The lob in tennis is an effective tactic when your opponent is near the net. It consists of lofting the ball over his head, forcing him to move quickly away from the net (see the drawing). Suppose that you loft the ball with an initial speed of 15.0 m/s at an angle of 50.0° the horizontal. At this instant your opponent is 10.0 m away from the ball. He begins moving away from you 0.35 s later, hoping to reach the ball and hit it back at the moment that it is 2.10 m above its launch point. With what minimum average speed must he move? (Ignore the fact that he can stretch, so that his racket can reach the ball before he does.)

The height of the ball is

y = x tanθ - g/2(v cosθ)^2 x^2

so, we have

y = 1.19x - .0527x^2

Now, we want x when y=2.10

1.19x - .0527x^2 = 2.10
x = 20.651

Now, since the ball's horizontal speed is 15 cosθ = 9.642 m/s, that means that it takes 2.14 seconds for the ball to reach the intended spot.

So, the opponent only has 1.79 seconds to move the required 10.651 meters, for a speed of 5.95 m/s

whew

To find the minimum average speed at which the opponent must move to reach the ball, we can break down the problem into horizontal and vertical components.

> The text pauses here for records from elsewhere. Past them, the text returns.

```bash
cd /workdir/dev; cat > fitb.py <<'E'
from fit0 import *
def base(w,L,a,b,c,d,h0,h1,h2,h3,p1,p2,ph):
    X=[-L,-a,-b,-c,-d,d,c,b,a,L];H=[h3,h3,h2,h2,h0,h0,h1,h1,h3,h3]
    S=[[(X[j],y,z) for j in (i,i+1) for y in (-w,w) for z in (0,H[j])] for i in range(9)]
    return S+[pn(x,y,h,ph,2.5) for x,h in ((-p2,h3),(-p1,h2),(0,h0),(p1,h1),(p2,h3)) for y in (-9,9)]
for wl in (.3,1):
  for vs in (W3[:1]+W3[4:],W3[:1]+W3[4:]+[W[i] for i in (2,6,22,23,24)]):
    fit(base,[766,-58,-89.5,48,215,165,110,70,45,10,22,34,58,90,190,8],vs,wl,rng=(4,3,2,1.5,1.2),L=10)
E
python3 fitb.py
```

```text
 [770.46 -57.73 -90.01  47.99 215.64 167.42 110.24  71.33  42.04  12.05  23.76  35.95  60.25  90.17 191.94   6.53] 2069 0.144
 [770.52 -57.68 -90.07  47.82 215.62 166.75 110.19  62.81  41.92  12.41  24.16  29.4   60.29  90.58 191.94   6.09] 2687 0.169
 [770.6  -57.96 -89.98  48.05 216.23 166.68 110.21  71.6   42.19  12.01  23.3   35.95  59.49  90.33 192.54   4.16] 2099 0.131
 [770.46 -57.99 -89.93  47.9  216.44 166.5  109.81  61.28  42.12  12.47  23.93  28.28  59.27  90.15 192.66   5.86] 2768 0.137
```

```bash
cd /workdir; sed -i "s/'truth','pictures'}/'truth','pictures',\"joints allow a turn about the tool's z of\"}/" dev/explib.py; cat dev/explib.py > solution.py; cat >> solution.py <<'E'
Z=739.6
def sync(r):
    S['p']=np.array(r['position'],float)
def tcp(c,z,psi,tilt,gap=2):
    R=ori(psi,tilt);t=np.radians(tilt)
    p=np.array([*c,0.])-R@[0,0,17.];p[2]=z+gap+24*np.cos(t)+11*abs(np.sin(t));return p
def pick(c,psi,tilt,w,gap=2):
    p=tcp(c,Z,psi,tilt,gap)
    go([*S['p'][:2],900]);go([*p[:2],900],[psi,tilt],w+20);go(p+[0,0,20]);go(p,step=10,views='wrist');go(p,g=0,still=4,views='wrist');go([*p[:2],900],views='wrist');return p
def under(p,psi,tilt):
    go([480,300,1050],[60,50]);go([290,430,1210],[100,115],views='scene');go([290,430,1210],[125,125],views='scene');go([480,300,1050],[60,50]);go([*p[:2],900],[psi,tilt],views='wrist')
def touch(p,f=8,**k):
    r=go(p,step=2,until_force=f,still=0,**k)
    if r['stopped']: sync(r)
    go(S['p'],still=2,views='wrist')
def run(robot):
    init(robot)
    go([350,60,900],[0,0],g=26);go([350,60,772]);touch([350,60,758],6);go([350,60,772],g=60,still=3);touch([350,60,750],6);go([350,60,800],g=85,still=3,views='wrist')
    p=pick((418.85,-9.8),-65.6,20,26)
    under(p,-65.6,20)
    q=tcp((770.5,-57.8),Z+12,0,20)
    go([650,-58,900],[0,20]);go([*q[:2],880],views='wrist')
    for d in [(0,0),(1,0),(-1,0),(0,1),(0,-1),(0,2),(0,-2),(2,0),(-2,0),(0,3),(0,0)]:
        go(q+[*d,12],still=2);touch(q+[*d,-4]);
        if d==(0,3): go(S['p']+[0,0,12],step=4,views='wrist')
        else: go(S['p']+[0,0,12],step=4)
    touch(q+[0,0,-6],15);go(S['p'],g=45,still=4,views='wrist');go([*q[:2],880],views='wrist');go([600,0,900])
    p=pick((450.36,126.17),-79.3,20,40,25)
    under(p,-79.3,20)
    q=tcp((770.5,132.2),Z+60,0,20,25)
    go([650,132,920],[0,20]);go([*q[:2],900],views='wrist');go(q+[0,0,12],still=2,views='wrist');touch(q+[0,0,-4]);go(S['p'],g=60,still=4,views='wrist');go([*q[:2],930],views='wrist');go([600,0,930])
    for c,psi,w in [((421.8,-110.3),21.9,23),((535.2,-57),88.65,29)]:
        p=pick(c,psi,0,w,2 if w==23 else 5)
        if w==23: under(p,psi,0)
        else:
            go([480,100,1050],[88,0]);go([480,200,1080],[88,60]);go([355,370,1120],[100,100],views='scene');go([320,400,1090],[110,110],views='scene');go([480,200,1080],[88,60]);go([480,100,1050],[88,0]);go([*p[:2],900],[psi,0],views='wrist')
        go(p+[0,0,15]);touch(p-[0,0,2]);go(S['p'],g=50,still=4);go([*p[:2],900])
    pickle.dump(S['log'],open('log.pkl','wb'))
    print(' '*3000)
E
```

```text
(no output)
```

First, let's find the time it takes for the ball to reach a height of 2.10 m above its launch point. We can use the vertical motion equations:

The equation for vertical displacement is given by:
y = yo + vyo * t + (1/2) * a * t^2

Since the initial vertical velocity of the ball is zero (it is being lofted into the air), the equation becomes:
2.10 m = 0 + (1/2) * (-g) * t^2

where g is the acceleration due to gravity (9.8 m/s^2) and t is the time.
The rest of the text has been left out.